というように、お客様に声をかけるのも、このぐらいの配慮が必要です。その上で、なるべくこちらから声をかけてあげましょう。
 現在、お店(電気店や洋服店など)でも、店員からは声をかけず、お客様が自分で自由に商品を見て回れるという店もあるぐらいです。どちらにしても、お客様の方から声をかけやすい体制にしておくことは必要です。

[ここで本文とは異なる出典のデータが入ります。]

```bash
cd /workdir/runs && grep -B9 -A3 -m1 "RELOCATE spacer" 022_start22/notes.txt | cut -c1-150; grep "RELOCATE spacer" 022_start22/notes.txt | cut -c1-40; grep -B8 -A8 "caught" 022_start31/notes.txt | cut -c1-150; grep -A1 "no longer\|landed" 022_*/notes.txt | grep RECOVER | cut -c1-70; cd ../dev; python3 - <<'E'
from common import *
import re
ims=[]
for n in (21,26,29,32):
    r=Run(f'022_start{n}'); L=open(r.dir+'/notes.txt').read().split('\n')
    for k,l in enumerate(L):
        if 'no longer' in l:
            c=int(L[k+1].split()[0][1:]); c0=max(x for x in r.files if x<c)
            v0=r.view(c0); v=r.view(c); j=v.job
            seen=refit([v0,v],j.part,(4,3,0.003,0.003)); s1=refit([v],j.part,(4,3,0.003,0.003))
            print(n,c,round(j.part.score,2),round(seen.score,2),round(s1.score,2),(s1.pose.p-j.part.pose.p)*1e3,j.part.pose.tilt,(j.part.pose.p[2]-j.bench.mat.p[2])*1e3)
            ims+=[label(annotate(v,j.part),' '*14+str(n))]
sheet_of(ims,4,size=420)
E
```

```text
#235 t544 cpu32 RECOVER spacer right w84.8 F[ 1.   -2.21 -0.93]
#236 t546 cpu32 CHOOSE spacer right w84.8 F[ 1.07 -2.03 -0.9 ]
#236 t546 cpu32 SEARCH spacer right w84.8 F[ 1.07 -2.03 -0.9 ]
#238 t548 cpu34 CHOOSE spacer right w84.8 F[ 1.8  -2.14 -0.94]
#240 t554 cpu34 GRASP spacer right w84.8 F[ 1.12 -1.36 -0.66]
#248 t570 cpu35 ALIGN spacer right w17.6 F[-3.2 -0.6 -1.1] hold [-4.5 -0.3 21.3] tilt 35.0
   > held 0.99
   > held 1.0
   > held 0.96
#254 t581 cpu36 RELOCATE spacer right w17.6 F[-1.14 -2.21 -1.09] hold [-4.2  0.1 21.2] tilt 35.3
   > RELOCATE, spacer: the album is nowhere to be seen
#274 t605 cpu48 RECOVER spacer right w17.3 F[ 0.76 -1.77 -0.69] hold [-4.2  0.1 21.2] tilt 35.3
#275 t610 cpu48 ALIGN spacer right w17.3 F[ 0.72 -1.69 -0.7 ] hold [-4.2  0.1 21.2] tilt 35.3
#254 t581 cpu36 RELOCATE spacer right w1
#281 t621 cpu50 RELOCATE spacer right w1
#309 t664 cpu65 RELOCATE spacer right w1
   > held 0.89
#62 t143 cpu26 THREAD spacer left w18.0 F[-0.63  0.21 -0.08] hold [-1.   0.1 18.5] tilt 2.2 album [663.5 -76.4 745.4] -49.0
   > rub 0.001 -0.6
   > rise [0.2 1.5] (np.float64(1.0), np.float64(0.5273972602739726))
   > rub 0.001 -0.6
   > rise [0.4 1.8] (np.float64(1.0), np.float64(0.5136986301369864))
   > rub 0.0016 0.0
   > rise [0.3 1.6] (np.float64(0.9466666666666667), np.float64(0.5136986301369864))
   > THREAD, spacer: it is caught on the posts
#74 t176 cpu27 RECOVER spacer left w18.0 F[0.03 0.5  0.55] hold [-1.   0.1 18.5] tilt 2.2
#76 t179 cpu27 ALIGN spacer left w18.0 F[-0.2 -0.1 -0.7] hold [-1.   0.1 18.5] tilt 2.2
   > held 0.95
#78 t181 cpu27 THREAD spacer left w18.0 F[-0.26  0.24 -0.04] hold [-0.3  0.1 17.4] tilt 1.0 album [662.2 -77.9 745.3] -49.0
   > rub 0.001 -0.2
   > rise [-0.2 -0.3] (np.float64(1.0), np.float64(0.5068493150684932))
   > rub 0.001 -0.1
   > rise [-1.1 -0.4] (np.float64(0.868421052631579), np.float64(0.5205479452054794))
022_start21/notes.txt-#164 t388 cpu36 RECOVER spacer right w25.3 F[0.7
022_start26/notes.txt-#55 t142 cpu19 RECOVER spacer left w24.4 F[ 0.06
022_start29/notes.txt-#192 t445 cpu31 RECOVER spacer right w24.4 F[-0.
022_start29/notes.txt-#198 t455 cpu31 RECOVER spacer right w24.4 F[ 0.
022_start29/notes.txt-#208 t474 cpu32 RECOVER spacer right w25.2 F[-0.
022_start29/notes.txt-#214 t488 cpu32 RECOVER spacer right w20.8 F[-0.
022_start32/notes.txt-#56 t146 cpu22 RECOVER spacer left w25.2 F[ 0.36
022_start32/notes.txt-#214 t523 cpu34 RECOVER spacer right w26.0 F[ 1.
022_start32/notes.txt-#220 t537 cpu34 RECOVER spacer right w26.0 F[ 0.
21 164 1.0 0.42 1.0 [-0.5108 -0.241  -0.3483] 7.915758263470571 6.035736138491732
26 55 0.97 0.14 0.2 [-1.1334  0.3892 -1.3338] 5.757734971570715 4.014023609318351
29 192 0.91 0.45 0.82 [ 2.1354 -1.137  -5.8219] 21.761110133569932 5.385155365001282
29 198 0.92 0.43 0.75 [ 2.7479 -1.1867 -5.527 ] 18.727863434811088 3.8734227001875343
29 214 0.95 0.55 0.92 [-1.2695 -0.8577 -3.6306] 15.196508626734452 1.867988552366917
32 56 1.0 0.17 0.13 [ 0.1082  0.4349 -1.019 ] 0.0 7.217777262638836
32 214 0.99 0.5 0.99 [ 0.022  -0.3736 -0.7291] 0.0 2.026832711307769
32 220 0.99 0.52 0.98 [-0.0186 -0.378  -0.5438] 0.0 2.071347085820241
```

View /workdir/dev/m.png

 お客様が、窓口で「すみませーん」と声をかけているのに、なかなか応対に出て行こうとしない、返事もしない、ということではいけません。今、手が放せなくても返事ぐらいはできるはずです。「申し訳ございません。少々お待ち下さい」ぐらい言ったらどうなんだと思うことあるんです。えっ?そう思うんだったら、その時私が返事しろって?
 「はーい!」

  
★★★★★★★★★★★★★★★★★★★★★★★★★★★★

   
 さて、そして、お客様の話を伺うことになります。その話が簡単(ココで言う簡単とはお客様のお話の内容が良く解るという意味です。必ずしも答えが簡単という意味ではありません)なものなら問題はありませんが、あいまいなものは注意が必要です。
 一般のお客様は、戸籍や住民票に関して、その仕組みがどうなっているのかという知識がほとんどありません。ですから実際問題として、何をどう質問していいのかもわからない方がいらっしゃいます。この場合は、一通りお話を聞いてから、こちらで予想される内容をいくつか用意して、お客様に確認しなければなりません。
 難しいのは、お客様は、戸籍や住民票に関する知識をどのぐらい知っているかということです。そのみきわめを誤ると、お客様がすでに知っていることを初めから説明してしまい、お客様が本当に知りたい情報になかなかたどり着かないという状況に陥ってしまいます。

 


  

★★★★★★★★★★★★★★★★★★★★★★★★★★★★
 

 活字にすると同じセリフでも、違う人が言うと、まったく違う雰囲気になることもあります。セリフ以前に、その人の持つ雰囲気、身だしなみ、態度、表情が影響し、そして、さらにそのセリフの言い方で、完全に違ってきます。
 同じセリフ(言葉)なのに、その人が言うと無礼な感じに聞こえるとか、恐い感じに聞こえるとかです。セリフ自体に誤りはないので、その人本人は、無礼な話し方をしているとか、恐い言い方をしているとかという自覚は、まったくないかもしれません。が、しかし、お客様につっこまれる前に改善したいものです。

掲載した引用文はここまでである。